Ten years ago, on 1 June 1999, the captain of an American Airlines MD-82 twin jet was killed in similar circumstances landing in a thunderstorm at Little Rock, Arkansas. The first officer was badly injured, as were a dozen or so passengers, some of whom escaped the wreckage though splits in the fuselage as the airplane ground to a halt just short of the Arkansas River.

The two cases, then and now, raise a simple question: what has the aviation industry learned in the intervening decade to prevent a repeat?


Kingston, Jamaica, 2009 -- going off the end of a wet runway and stopping just short of the ocean.

Kingston, Jamaica, 2009 -- going off the end of a wet runway and stopping just short of the ocean.

Little Rock, Arkansas, 1999 -- roaring off the end of a wet runway and stopping just short of the Arkansas River.

Little Rock, Arkansas, 1999 -- roaring off the end of a wet runway and stopping just short of the Arkansas River.

The following issues will doubtless be examined by the Jamaica Civil Aviation Authority, assisted by a team from the U.S. National Transportation Safety Board (some of whom, hopefully, were participants in the Little Rock crash investigation – their memory of the particulars of that crash will be especially pertinent):

— The role of the dispatcher. Every airline flight is a collaborative effort between the cockpit crew and the dispatcher at the airline’s flight operations center. Was this flight dispatched into an area of known thunderstorm activity? At certain U.S. airlines, it is policy to avoid thunderstorms entirely. The lack of such policy at American Airlines in 1999 had much to do with the set-up for the accident. If the dispatcher recommended delayed landing until the thunderstorm passed – say about 20 minutes – the accident might have been avoided as well. And of course there is the subject of alternate airports if the field at Kingston, Jamaica, was not usable because of severe thunderstorms.

— The utility of weather radar in the cockpit. In the 1999 crash investigation, questions were raised about the adequacy of the flight crew’s knowledge and training in the use of the airplane’s on board weather radar. The practice of “avoiding the red” on the radar display in the Little Rock crash was clearly insufficient. The areas depicted in red may show the most intense rainfall, but not necessarily the most turbulent convective activity.

— Time of day. As at Little Rock, the crash at Jamaica was late at night. Not only is poor visibility a factor, but also the matter of crew fatigue. At Little Rock, the captain was clearly fatigued, as evidenced from the cockpit voice recorder (CVR) indicating his non-responsiveness to the first officer (FO: “Want 40 flaps?” Captain: “Oh yeah, I thought I called it.”).

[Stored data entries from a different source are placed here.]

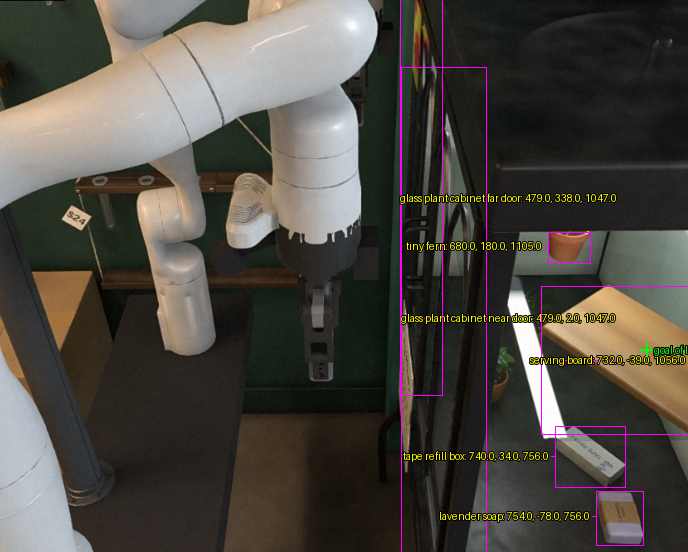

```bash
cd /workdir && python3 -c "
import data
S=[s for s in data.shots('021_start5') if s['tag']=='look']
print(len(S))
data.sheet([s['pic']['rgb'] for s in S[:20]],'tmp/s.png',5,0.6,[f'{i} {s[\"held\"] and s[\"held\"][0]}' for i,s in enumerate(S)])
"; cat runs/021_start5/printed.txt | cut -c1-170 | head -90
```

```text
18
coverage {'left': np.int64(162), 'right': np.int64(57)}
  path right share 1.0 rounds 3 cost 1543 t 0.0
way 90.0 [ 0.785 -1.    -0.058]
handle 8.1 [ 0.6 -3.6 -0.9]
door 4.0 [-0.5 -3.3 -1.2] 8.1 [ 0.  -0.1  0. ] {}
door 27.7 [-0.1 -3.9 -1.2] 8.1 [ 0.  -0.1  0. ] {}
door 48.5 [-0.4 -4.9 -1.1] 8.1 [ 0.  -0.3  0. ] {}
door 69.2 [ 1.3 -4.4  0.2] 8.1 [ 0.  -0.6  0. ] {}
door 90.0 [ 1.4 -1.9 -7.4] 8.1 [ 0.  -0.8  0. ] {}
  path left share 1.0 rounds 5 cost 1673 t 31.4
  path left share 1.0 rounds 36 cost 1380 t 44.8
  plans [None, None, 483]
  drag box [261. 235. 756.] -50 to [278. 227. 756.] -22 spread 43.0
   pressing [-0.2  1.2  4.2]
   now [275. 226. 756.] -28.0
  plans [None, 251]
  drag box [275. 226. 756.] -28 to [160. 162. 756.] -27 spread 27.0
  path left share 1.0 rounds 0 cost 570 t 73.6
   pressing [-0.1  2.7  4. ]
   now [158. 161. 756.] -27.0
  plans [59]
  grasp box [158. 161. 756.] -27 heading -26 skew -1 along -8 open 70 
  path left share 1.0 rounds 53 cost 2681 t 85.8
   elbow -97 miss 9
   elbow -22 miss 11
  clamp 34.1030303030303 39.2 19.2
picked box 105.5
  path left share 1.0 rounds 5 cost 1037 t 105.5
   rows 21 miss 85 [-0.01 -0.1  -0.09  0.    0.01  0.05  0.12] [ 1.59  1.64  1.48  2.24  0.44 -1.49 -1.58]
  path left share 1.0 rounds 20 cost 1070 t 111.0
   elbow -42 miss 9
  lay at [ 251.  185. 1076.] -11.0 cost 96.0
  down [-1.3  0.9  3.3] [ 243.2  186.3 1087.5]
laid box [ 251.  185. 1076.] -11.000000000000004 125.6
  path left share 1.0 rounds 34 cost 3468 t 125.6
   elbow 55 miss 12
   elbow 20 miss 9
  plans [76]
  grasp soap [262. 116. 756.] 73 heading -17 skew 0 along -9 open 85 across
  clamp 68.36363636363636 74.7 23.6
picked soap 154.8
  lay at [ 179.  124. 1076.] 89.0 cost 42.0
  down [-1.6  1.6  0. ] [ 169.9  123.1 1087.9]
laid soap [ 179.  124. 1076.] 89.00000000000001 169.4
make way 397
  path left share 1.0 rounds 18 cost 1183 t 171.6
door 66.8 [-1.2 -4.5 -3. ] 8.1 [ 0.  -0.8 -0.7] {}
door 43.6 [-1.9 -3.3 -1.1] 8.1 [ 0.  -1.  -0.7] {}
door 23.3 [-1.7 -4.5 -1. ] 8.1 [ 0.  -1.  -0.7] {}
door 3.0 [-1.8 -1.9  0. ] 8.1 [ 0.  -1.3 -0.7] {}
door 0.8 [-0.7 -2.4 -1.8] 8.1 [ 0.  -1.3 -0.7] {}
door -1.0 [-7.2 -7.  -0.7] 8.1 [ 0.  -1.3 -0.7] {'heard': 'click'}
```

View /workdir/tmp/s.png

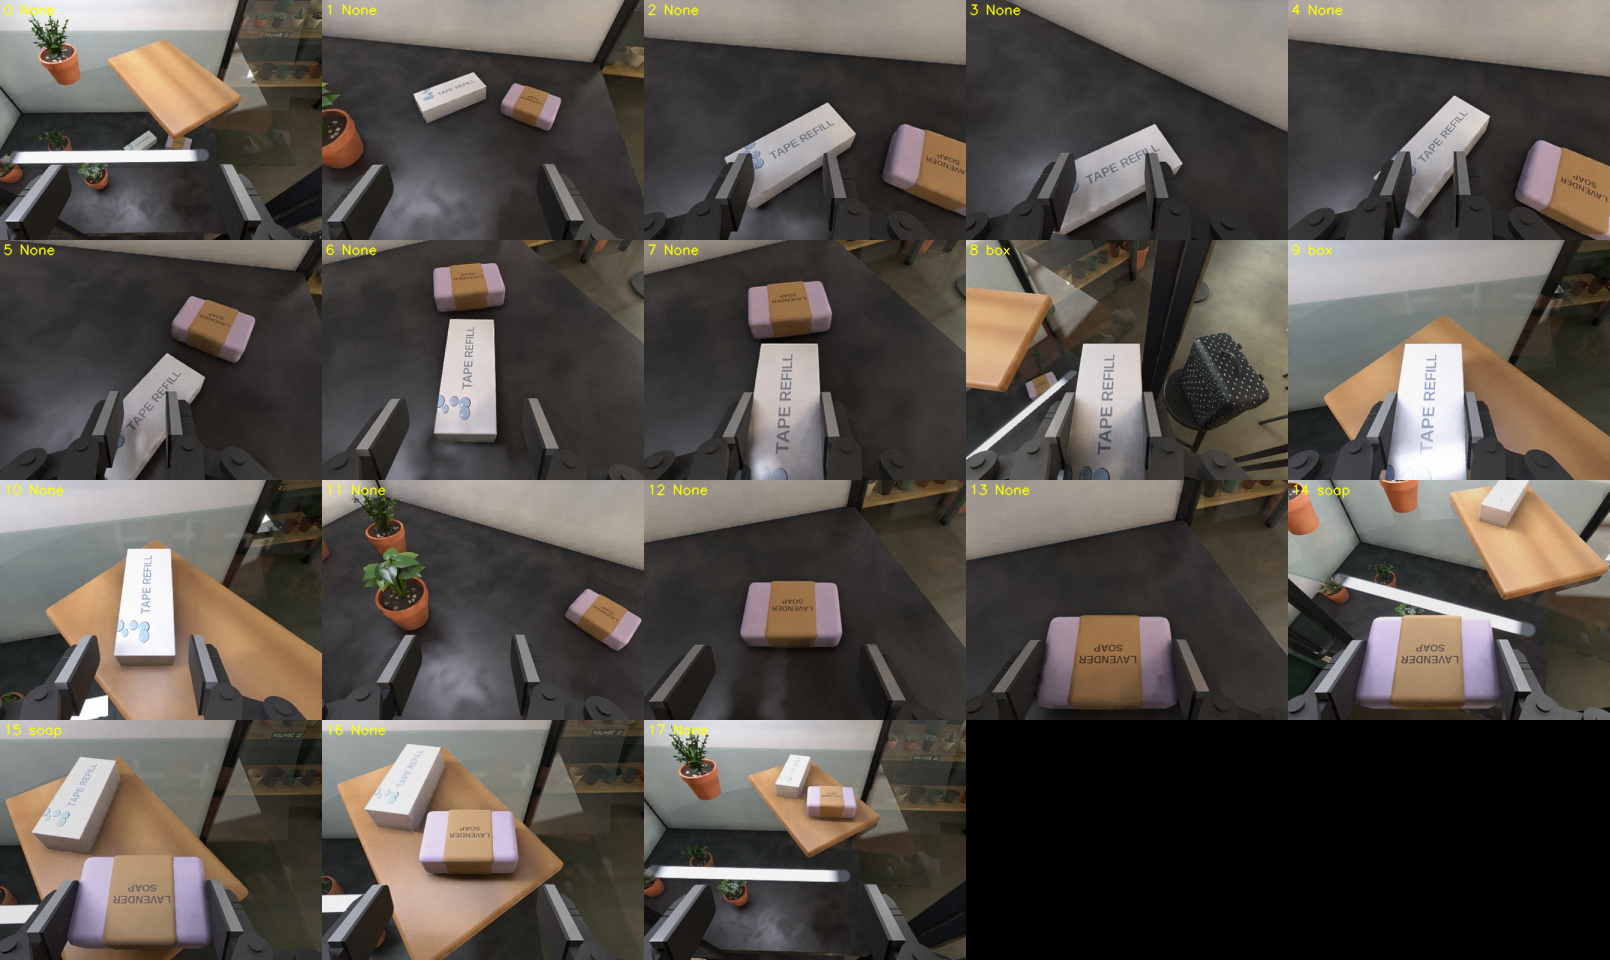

— Support from the tower. At Little Rock, the tower controller did not suspend operations, even though the airport was experiencing a Level 6 thunderstorm, considered “severe” on a six-point scale. The wind shear detectors at Little Rock were also not placed optimally for assessing the wind shear hazard.

— Touchdown point. Exactly how long is the runway at Kingston and where did the B737-800 touch down? Reportedly, the runway is 8,786 feet long, and the B737-800 landed long — about halfway down, due in part to a tailwind component. At Little Rock, the airplane touched down long on the runway. Given the circumstances of aircraft configuration, the airplane did not have enough paved length remaining to stop, no matter what procedures were employed by the crew.

— Configuration. At Little Rock, the crew had failed to arm the spoilers, so they did not deploy on landing. The spoilers kill lift and put maximum weight on the main landing gear. With about 95% of the airplane’s weight on the main landing gears, braking effectiveness is optimal. This wasn’t the case at Little Rock, where only 10% of the airplane’s 127,000 lb landing weight was on the wheels, and the airplane hydroplaned down the runway. Hydroplaning also occurred at Kingston, from early accounts.

— Reverse thrust. Did the crew at Kingston apply maximum reverse thrust to aid in deceleration? The flight data recorder (FDR) should reveal much. At Little Rock, the crew did not apply maximum reverse thrust. With a late touchdown, no spoilers, insufficient reverse thrust and delayed braking, plus hydroplaning, the Little Rock aircraft roared off the end of the runway at more than 100 mph. One passenger on the Kingston jet recalled, “The airplane did not seem to be slowing down when it landed. There was a loud sound, then a huge thud, and then we started to feel rain through the top.”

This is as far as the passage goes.